I'm struggling with matrix notation for representing the derivative of a nonlinear function by a matrix. Specifically, I'm calculating a gradient. I have:
$\quad \frac{\partial}{\partial \mathbf{W}} \phi ( \mathbf{W} \vec{x} )^T \vec{\beta}$
Where, say, $\vec{x}$ is $n \times 1$, $\vec{\beta}$ is $m \times 1$, and $\mathbf{W}$ is $m \times n$. To simplify the question, let's say $\vec{x}$ and $\vec{\beta}$ are constant vectors.
What has me stuck is $\phi(u)$ - a nonlinear transformation of its argument vector. (For my purpose it is the sigmoid function $\frac{1}{1 + e^{-u}}$). I can calculate this gradient exhaustively, but is there a shortcut that has a clean representation in matrix notation?

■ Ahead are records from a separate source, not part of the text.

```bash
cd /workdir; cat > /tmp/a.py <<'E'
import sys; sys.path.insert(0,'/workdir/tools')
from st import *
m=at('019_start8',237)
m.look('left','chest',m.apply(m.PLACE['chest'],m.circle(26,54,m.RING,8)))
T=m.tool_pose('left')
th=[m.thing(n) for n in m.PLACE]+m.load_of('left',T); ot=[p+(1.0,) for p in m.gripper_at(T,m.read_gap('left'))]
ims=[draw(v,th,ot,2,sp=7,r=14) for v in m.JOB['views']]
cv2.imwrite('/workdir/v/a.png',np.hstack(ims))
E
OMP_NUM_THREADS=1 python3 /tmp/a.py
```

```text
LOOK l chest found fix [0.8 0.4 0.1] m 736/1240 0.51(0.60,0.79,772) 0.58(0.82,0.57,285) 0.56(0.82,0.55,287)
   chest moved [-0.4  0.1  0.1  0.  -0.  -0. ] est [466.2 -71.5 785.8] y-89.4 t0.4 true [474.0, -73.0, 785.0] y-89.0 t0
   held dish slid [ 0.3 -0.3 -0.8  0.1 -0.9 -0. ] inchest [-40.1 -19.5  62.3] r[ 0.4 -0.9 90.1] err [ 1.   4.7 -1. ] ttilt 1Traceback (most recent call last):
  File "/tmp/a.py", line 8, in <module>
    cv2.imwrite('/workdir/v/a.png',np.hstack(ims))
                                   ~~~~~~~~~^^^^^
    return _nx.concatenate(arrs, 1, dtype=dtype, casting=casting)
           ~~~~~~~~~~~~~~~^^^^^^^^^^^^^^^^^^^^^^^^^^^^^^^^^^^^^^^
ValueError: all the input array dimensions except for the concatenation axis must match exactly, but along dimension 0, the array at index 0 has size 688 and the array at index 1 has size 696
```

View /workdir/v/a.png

For example, if the problem were simply:
$\quad \frac{\partial}{\partial \mathbf{W}} (\mathbf{W} \vec{x})^T \vec{\beta}$
Then I could do this very neatly:
$\quad \frac{\partial}{\partial \mathbf{W}} (\mathbf{W} \vec{x})^T \vec{\beta} = \frac{\partial}{\partial \mathbf{W}} \vec{x}^T \mathbf{W}^T \vec{\beta} = \vec{\beta} \vec{x}^T$
What you need to know is the "trick" for the finding derivative of scalar function applied element-wise to a matrix argument. Assume that you have a scalar function $S(x)$ whose derivative is known to be $S'(x)$. When you apply this element-wise to a matrix, the differential is $$\eqalign{ dS({\bf X}) &= S'({\bf X})\circ d{\bf X} \cr }$$ where $\circ$ denotes the Hadamard product.
For the Logistic function, the derivative is known to be: $\,\,\,\sigma' = \sigma - \sigma^2$.
Now let's rewrite your objective in terms of the Logistic function and the Frobenius product (denoted by a colon), then find its differential
$$\eqalign{ f &= \sigma({\bf Wx})^T{\bf b} \cr &= \sigma^T{\bf b} \cr &= {\bf b}:\sigma \cr\cr df &= {\bf b}:d\sigma \cr &= {\bf b}:\sigma'\circ d({\bf Wx}) \cr &= {\bf b}\circ\sigma':d{\bf W}\,{\bf x} \cr &= ({\bf b}\circ\sigma')\,{\bf x}^T:d{\bf W} \cr &= ({\bf b}\circ\sigma-{\bf b}\circ\sigma\circ\sigma)\,{\bf x}^T:d{\bf W} \cr }$$ Since $df=(\frac{\partial f}{\partial W}:dW),\,$ the gradient is $$\eqalign{ \frac{\partial f}{\partial {\bf W}} &= ({\bf b}\circ\sigma-{\bf b}\circ\sigma\circ\sigma)\,{\bf x}^T \cr }$$ In the case that the scalar function is the identity function, i.e. $S(x)=x$, then the deriviative is unity $S'(x)=1$.
When applied element-wise to a matrix argument, the result is a matrix of all-ones, which just happens to be the identity element for the Hadamard product. So $(b\circ\sigma')$ would be replaced by $(b\circ 1=b)$ in the differential, yielding a gradient of $$\eqalign{ \frac{\partial f}{\partial {\bf W}} &= {\bf b}\,{\bf x}^T \cr }$$ which is the result that you already knew.